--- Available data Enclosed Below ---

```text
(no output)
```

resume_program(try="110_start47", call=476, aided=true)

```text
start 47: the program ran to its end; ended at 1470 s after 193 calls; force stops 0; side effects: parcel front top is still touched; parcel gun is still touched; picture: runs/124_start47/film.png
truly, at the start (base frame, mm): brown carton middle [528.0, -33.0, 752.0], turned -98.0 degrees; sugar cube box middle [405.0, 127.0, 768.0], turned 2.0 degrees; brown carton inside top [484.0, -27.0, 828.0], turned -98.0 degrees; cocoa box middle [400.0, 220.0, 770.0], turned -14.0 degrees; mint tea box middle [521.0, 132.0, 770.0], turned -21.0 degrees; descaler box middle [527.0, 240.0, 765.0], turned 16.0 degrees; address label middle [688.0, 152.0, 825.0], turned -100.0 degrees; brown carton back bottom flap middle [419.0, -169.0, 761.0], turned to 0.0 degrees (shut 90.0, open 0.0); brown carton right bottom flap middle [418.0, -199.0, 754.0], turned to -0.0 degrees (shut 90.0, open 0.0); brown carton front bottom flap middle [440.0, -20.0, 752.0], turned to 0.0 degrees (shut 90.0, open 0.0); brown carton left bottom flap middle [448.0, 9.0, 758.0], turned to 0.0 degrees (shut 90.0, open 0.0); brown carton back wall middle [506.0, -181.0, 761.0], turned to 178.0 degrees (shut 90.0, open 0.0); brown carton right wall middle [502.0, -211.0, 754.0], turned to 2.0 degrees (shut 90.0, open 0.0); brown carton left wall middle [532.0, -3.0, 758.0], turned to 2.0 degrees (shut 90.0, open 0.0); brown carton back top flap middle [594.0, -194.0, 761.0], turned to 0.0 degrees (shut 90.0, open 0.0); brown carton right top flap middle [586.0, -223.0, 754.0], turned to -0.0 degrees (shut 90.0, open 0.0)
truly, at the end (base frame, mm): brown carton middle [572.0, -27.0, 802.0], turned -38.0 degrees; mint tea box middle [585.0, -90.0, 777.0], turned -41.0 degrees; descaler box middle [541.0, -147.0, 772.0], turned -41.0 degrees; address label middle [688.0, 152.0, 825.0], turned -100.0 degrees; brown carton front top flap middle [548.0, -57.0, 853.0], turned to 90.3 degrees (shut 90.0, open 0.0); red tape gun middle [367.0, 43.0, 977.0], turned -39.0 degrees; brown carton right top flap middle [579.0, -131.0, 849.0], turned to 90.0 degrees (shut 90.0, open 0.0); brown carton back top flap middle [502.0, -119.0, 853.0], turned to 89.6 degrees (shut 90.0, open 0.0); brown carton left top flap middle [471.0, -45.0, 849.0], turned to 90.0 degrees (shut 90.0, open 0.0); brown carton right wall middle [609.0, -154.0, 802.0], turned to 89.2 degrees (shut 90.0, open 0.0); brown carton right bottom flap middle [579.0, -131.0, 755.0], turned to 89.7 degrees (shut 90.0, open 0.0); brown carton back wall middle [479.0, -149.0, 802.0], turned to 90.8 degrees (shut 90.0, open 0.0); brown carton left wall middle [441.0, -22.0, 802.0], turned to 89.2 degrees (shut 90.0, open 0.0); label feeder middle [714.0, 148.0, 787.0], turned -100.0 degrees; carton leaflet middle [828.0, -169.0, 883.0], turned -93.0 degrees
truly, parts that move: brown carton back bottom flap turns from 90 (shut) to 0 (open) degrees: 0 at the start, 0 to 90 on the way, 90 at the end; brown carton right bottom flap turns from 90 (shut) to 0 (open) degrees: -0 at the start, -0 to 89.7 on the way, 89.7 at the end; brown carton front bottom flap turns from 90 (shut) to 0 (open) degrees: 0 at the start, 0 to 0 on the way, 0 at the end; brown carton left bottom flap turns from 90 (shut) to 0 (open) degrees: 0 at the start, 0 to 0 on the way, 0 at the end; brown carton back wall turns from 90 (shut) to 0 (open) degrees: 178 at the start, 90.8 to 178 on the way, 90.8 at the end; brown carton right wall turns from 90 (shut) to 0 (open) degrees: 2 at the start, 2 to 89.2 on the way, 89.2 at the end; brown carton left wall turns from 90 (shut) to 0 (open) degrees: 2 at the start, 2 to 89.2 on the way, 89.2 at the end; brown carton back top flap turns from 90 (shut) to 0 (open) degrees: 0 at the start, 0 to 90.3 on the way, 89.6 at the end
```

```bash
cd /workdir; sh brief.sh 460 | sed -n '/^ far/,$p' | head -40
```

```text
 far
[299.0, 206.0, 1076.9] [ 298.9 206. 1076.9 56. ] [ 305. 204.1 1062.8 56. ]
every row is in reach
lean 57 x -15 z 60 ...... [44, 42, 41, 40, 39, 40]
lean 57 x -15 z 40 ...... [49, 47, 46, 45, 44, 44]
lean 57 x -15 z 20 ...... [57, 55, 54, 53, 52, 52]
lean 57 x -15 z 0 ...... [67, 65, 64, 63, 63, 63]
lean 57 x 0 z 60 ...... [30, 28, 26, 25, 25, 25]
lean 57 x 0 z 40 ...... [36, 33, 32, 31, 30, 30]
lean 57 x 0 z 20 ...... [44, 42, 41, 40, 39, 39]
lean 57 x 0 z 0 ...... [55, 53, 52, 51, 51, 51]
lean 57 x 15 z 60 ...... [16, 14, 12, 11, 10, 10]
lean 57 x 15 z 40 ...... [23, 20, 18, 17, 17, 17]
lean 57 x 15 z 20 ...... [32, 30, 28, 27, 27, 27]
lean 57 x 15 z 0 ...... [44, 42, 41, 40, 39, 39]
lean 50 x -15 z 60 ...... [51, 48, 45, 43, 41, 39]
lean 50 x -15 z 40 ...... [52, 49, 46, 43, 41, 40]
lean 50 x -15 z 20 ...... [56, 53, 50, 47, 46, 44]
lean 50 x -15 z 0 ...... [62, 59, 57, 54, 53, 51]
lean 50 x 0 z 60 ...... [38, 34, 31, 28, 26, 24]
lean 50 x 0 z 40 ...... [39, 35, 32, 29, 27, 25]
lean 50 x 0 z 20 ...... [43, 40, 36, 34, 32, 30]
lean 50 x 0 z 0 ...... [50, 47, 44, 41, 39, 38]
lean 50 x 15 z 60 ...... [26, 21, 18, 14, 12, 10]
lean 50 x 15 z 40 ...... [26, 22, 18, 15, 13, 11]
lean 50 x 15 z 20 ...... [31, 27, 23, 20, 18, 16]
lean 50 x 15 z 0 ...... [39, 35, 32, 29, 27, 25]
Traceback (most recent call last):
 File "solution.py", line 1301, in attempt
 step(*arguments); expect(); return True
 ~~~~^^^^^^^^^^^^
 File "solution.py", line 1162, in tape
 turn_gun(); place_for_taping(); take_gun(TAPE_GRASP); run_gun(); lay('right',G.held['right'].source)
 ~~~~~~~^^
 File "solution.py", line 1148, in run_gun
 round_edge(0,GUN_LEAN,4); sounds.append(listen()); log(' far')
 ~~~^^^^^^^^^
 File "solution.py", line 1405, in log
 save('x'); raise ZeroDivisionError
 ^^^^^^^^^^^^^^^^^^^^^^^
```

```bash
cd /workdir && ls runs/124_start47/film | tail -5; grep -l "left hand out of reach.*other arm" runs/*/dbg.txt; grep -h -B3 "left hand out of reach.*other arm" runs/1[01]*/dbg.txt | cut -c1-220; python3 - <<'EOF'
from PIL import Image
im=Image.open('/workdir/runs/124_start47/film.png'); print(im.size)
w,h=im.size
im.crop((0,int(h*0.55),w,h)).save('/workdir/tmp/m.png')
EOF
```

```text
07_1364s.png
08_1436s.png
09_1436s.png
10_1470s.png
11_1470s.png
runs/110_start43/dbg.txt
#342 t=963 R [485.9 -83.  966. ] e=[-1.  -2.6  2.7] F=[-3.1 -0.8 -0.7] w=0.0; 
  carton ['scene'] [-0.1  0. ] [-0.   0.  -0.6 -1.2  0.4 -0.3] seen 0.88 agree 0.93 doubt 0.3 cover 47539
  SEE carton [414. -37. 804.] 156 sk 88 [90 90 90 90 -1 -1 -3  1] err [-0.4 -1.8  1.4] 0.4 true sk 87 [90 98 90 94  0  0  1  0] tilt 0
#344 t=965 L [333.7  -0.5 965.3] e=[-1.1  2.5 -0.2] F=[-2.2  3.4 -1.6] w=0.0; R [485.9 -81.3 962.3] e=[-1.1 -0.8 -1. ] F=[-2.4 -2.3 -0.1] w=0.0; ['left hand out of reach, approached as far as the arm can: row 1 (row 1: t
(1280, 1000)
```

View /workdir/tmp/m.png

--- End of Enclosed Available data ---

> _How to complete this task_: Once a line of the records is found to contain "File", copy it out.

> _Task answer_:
 File "solution.py", line 1301, in attempt
 File "solution.py", line 1162, in tape
 File "solution.py", line 1148, in run_gun
 File "solution.py", line 1405, in log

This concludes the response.